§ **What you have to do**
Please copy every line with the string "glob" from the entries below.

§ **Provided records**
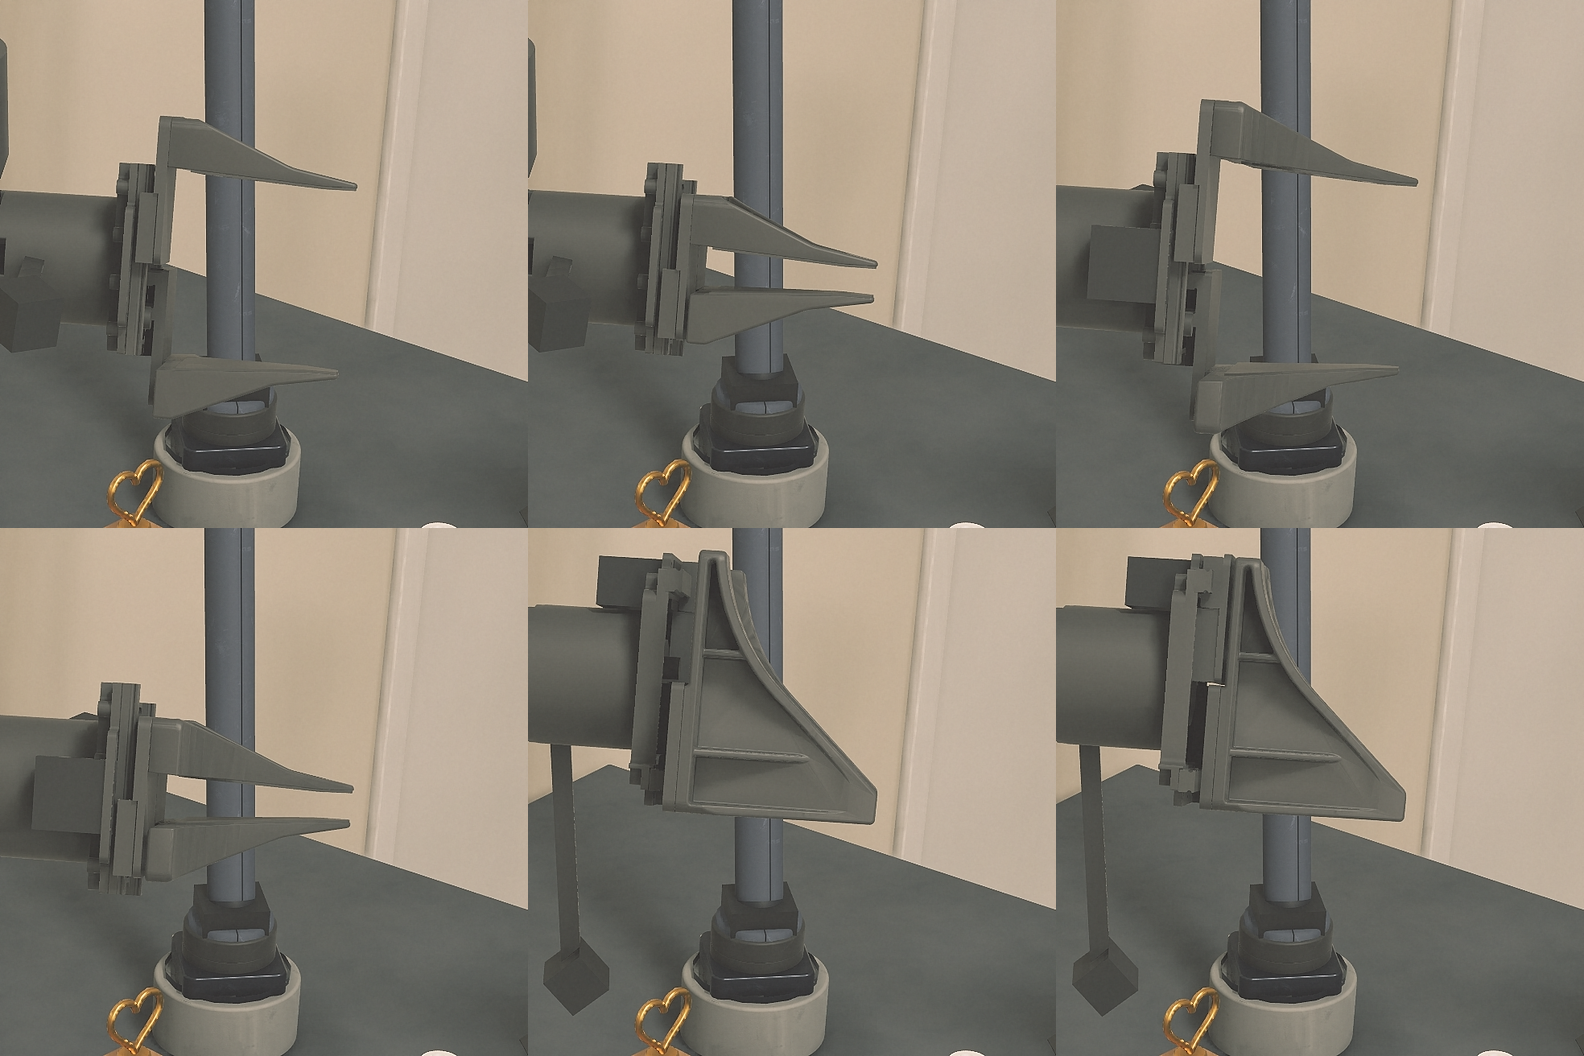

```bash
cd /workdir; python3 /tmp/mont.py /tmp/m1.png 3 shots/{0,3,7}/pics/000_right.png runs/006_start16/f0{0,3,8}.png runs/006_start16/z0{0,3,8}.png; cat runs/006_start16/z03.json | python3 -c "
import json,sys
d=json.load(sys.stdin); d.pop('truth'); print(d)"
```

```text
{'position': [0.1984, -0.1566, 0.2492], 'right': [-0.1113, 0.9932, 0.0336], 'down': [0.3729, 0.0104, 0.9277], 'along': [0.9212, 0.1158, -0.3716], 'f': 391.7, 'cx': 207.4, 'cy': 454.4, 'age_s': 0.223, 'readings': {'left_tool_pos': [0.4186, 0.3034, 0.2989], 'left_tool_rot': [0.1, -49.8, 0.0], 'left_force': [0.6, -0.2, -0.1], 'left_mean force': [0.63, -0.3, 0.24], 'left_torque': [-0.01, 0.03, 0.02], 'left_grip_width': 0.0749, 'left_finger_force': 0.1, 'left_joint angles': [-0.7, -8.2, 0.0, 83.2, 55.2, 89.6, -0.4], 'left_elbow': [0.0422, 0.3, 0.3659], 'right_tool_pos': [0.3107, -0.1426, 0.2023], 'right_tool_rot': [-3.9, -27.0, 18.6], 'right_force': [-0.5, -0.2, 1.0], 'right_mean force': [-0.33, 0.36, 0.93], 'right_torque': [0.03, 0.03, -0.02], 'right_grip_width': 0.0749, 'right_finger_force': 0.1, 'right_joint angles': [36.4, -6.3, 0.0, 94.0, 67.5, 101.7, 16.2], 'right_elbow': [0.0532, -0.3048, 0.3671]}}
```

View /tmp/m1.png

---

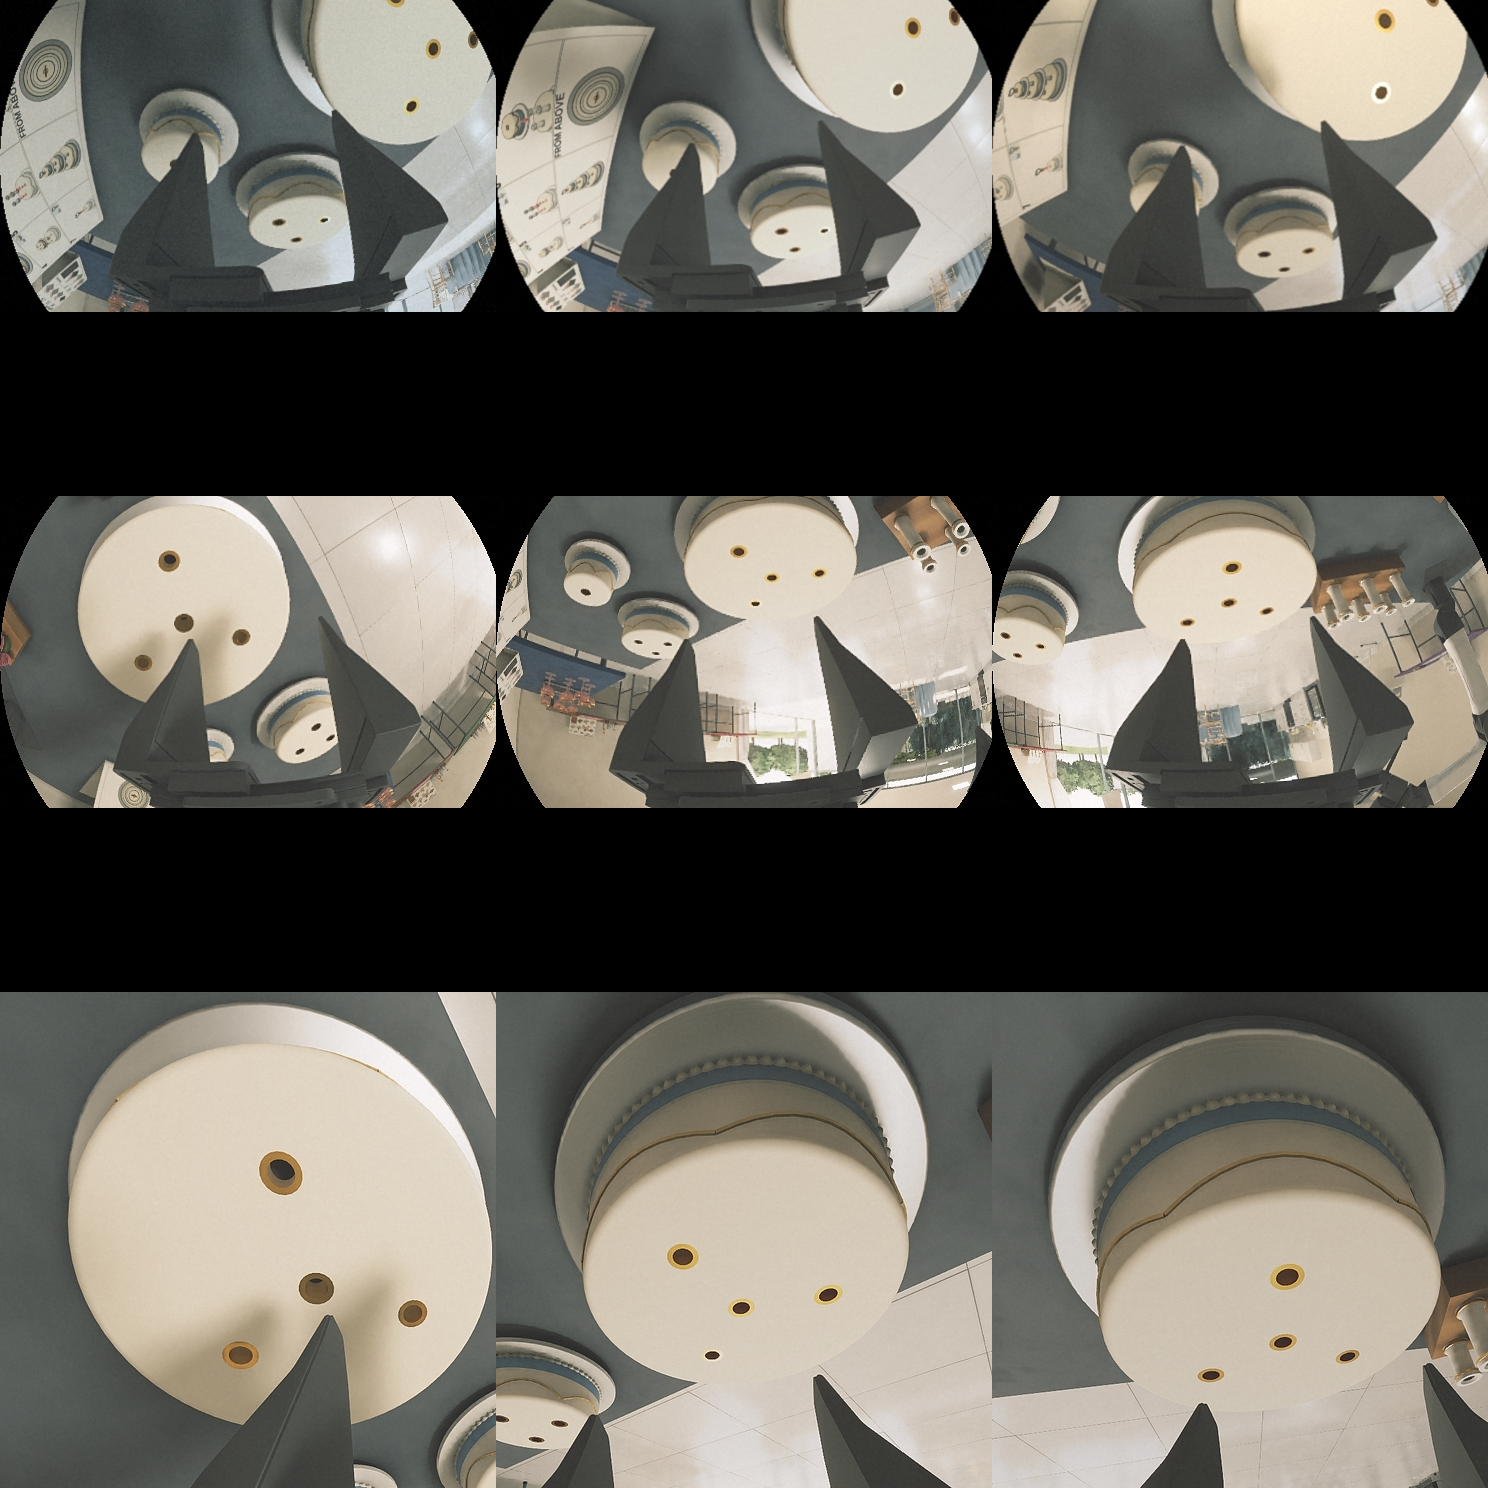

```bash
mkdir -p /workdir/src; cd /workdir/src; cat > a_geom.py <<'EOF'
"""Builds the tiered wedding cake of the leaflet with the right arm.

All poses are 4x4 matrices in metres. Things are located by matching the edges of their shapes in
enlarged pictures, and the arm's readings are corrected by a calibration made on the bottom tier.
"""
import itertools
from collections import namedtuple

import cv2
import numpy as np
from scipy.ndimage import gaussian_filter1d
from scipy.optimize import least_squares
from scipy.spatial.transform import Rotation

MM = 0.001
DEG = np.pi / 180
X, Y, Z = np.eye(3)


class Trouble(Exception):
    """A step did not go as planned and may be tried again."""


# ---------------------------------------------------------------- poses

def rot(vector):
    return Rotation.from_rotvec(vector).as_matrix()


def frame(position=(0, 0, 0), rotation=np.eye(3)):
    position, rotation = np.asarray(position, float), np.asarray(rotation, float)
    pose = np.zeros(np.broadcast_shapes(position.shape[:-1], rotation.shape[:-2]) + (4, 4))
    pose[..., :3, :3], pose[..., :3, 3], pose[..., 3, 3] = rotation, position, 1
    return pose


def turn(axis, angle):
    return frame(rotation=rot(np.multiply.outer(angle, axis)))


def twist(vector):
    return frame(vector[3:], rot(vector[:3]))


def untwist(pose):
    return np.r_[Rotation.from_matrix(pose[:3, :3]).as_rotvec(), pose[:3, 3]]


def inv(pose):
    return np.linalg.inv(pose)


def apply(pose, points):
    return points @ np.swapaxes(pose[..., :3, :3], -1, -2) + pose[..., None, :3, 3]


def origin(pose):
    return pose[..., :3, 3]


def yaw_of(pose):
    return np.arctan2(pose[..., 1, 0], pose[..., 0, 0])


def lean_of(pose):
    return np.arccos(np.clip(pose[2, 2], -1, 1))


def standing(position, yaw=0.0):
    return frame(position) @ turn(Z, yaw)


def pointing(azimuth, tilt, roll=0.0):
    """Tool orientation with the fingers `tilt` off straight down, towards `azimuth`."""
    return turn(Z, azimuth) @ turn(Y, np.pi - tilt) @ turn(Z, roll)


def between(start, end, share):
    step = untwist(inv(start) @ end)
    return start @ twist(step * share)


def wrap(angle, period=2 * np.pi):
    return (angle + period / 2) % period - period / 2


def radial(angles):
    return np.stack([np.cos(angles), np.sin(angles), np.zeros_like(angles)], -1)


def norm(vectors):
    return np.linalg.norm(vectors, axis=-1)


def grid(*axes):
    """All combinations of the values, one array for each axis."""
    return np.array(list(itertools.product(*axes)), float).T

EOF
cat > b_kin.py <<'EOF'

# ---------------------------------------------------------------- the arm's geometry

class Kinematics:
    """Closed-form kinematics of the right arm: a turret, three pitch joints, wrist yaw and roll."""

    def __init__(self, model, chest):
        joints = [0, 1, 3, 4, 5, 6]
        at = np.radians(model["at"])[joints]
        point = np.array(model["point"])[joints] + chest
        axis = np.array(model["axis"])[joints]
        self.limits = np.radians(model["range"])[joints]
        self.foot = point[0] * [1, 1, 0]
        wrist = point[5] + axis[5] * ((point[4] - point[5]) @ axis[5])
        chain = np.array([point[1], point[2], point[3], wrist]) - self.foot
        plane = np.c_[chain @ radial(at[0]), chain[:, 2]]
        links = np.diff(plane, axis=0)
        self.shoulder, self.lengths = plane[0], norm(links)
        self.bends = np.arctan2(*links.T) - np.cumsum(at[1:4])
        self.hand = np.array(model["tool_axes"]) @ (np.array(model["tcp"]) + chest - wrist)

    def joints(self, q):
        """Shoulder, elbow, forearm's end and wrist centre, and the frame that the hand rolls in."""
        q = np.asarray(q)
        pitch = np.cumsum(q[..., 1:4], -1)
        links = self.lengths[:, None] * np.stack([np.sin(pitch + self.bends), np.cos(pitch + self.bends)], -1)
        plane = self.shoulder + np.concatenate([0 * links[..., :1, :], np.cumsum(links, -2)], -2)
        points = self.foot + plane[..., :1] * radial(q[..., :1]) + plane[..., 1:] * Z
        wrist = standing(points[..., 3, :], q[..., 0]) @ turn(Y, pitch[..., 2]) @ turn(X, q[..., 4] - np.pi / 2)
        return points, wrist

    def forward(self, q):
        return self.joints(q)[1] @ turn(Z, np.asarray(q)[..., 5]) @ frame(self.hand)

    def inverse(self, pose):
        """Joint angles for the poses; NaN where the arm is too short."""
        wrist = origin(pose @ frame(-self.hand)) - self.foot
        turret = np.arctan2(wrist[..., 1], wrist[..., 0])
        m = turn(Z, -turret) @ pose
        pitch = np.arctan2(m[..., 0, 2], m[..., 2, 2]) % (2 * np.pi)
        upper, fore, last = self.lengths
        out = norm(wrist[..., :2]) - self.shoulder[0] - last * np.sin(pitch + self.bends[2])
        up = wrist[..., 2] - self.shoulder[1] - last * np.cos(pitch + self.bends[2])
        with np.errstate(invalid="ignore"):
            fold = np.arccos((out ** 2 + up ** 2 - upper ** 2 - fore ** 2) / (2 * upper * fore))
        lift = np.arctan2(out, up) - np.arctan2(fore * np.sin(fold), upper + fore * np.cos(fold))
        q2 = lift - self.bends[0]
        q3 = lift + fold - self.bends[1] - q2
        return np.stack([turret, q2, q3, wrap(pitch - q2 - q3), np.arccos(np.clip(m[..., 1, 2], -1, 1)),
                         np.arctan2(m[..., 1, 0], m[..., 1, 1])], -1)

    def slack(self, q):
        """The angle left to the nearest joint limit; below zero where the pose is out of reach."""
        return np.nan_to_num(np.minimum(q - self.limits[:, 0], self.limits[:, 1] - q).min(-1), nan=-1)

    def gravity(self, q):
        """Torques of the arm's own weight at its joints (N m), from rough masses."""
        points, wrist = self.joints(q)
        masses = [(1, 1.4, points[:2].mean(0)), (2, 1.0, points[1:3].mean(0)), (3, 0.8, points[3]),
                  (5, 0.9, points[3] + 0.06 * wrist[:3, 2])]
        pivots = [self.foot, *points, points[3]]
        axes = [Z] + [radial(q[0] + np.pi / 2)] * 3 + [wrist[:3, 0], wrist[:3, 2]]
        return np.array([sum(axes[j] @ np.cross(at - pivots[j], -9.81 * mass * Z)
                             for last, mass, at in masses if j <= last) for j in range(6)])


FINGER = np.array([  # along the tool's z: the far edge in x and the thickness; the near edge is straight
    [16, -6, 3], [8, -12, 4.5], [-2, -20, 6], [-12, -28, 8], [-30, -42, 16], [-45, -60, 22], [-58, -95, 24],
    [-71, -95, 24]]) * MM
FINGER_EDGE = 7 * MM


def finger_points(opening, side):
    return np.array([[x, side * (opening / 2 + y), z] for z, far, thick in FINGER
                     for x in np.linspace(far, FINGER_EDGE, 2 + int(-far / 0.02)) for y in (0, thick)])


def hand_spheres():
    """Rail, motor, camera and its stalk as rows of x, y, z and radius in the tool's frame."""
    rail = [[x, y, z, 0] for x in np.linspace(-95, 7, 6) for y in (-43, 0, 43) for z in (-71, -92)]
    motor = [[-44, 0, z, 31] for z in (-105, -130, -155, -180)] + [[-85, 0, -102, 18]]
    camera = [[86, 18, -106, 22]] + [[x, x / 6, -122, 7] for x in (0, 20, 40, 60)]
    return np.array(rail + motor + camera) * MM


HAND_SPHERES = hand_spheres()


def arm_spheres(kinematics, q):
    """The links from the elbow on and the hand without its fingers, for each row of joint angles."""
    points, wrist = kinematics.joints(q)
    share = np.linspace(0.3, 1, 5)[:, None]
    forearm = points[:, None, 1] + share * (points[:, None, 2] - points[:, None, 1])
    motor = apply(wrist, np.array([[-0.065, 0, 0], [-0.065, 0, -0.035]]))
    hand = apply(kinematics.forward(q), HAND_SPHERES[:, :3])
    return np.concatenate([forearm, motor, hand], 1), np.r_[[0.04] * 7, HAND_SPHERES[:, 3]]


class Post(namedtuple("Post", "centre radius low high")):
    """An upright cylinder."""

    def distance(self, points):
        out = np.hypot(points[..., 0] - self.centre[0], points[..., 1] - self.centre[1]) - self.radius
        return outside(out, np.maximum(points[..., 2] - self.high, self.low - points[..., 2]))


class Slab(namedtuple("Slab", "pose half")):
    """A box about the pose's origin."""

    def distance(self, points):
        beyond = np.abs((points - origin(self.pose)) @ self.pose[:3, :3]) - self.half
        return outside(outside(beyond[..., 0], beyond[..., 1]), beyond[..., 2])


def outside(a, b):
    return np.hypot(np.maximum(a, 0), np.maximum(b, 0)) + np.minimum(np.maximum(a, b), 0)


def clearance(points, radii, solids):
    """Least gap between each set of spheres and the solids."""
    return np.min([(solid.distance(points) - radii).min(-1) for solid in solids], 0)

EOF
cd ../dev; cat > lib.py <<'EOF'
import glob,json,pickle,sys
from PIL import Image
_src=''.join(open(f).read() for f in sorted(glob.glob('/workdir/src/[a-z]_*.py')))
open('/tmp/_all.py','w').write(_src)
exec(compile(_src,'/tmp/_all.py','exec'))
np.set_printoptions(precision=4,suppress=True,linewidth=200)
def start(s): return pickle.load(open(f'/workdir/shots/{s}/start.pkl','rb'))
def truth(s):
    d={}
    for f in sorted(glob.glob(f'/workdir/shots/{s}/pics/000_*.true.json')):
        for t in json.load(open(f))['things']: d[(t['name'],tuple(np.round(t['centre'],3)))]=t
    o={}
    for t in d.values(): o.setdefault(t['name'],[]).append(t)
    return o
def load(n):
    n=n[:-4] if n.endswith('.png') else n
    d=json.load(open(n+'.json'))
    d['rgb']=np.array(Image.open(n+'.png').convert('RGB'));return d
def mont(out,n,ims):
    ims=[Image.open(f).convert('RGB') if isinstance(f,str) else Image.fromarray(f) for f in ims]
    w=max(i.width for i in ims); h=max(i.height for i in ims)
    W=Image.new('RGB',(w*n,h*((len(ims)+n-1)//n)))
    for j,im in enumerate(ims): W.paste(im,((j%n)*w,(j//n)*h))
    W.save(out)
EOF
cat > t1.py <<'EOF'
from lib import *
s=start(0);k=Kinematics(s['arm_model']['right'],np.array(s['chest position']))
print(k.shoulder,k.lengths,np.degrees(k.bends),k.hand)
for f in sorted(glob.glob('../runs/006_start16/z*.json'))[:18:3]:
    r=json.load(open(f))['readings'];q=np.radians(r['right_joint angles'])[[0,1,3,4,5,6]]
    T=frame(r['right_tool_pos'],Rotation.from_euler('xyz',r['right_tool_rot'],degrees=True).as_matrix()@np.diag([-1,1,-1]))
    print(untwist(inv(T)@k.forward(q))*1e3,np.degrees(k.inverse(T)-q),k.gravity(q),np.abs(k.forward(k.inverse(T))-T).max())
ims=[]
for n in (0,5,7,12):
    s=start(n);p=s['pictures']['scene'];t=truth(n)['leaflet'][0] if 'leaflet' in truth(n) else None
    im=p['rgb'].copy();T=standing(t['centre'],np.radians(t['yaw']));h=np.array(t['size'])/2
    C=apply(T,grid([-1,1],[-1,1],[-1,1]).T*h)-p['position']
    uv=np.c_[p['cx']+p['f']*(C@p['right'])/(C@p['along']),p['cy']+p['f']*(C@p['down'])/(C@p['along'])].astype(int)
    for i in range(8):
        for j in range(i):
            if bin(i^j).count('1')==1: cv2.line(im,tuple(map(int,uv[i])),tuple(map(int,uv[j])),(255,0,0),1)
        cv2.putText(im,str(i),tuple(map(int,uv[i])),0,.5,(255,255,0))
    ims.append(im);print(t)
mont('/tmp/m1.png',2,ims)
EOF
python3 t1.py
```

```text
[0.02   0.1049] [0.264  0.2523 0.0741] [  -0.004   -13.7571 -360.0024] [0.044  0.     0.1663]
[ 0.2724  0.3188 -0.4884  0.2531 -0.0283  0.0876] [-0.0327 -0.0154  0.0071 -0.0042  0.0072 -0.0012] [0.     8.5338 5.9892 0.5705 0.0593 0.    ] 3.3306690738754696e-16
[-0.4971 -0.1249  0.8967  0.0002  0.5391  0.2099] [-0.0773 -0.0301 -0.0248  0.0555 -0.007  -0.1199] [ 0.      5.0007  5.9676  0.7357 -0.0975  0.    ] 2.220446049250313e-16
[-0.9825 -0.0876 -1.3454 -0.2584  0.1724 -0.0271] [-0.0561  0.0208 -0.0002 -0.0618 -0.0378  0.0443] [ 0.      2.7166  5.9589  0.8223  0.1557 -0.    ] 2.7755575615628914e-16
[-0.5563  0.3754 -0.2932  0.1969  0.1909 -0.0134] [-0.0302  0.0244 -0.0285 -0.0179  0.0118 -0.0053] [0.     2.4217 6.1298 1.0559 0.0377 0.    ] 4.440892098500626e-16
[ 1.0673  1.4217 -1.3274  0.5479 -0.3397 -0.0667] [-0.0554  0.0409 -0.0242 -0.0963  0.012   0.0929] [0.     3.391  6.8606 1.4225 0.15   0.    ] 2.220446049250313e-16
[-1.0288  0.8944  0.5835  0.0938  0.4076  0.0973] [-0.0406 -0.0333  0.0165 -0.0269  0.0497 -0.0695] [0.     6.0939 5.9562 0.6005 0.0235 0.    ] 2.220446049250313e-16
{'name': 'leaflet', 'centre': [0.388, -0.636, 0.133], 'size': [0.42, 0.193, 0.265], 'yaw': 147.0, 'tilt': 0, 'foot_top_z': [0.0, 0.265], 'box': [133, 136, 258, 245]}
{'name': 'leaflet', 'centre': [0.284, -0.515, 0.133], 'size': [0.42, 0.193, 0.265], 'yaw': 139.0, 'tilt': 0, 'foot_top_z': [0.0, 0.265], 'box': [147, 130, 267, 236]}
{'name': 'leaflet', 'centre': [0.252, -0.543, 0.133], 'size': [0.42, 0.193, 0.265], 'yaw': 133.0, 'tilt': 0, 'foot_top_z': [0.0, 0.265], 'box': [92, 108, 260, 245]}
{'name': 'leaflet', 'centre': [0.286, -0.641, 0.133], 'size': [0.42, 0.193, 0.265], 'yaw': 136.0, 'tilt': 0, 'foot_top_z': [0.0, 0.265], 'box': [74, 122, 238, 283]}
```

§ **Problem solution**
import glob,json,pickle,sys
_src=''.join(open(f).read() for f in sorted(glob.glob('/workdir/src/[a-z]_*.py')))
    for f in sorted(glob.glob(f'/workdir/shots/{s}/pics/000_*.true.json')):
for f in sorted(glob.glob('../runs/006_start16/z*.json'))[:18:3]:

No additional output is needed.